The government “shutdown” enters its second month.
But today we raise a celebratory cheer…
A cheer for the temporary unemployment of one subset of furloughed federal employees.
We refer to the government statisticians who collect, sort, analyze, worry, torture and weaponize economic data.
That is, those who throw false weights upon the scales in support of government policy x or government policy y.
For without statistics the government is all thumbs, a plodding doofus… a fumbling cyclops speared through its one and only eye.
This beast forms a greatly reduced menace to American liberty.
Explains the late libertarian economist Murray Rothbard (with a polite tip of the cap to old Daily Reckoning hand Gary North):
Certainly, only by statistics, can the federal government make even a fitful attempt to plan, regulate, control or reform various industries — or impose central planning… on the entire economic system. If the government received no railroad statistics, for example, how in the world could it even start to regulate railroad rates, finances and other affairs? How could the government impose price controls if it didn’t even know what goods have been sold on the market, and what prices were prevailing?
More:
Statistics… are the eyes and ears of the interventionists: of the intellectual reformer, the politician and the government bureaucrat.
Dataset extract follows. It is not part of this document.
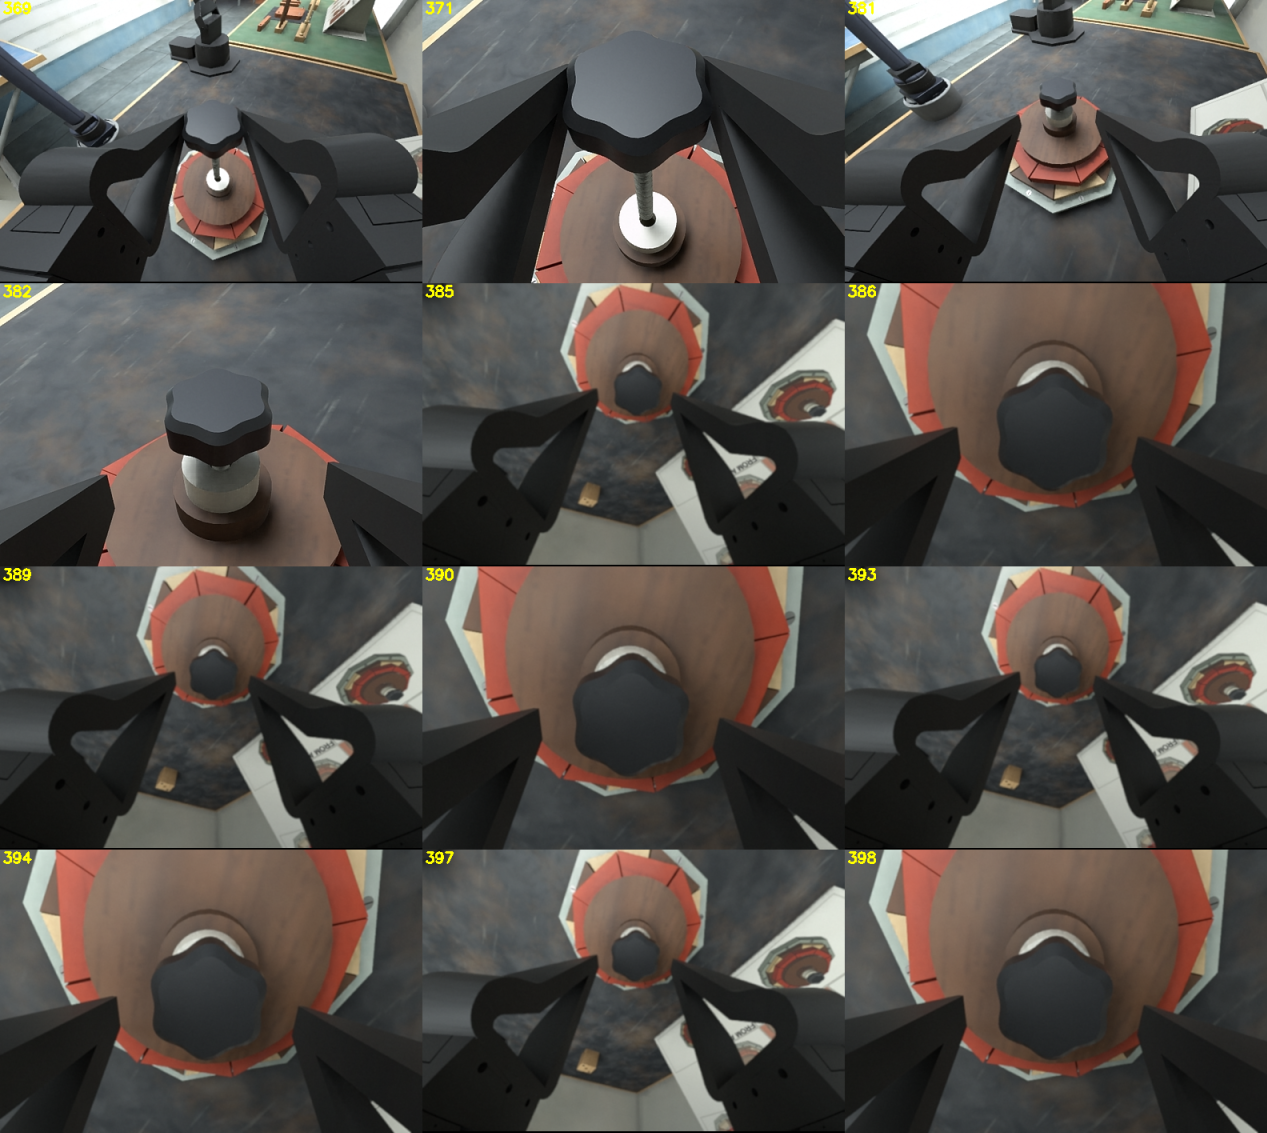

Cut off those eyes and ears, destroy those crucial guidelines to knowledge and the whole threat of government intervention is almost completely eliminated.
That is, without statistics the government could not “govern” us as it would.
And to be governed, noted 19th-century philosopher Pierre-Joseph Proudhon:
Is to be watched, inspected, spied upon, directed, law-driven, numbered, regulated, enrolled, indoctrinated, preached at, controlled, checked, estimated, valued, censured, commanded… registered, counted, taxed, stamped, measured, numbered, assessed, licensed, authorized, admonished, prevented, forbidden, reformed, corrected, punished… drilled, fleeced, exploited, monopolized, extorted from, squeezed, hoaxed, robbed… repressed, fined, vilified, harassed, hunted down, abused, clubbed, disarmed, bound, choked, imprisoned, judged, condemned, shot, deported, sacrificed, sold, betrayed; and to crown all, mocked, ridiculed, derided, outraged, dishonored.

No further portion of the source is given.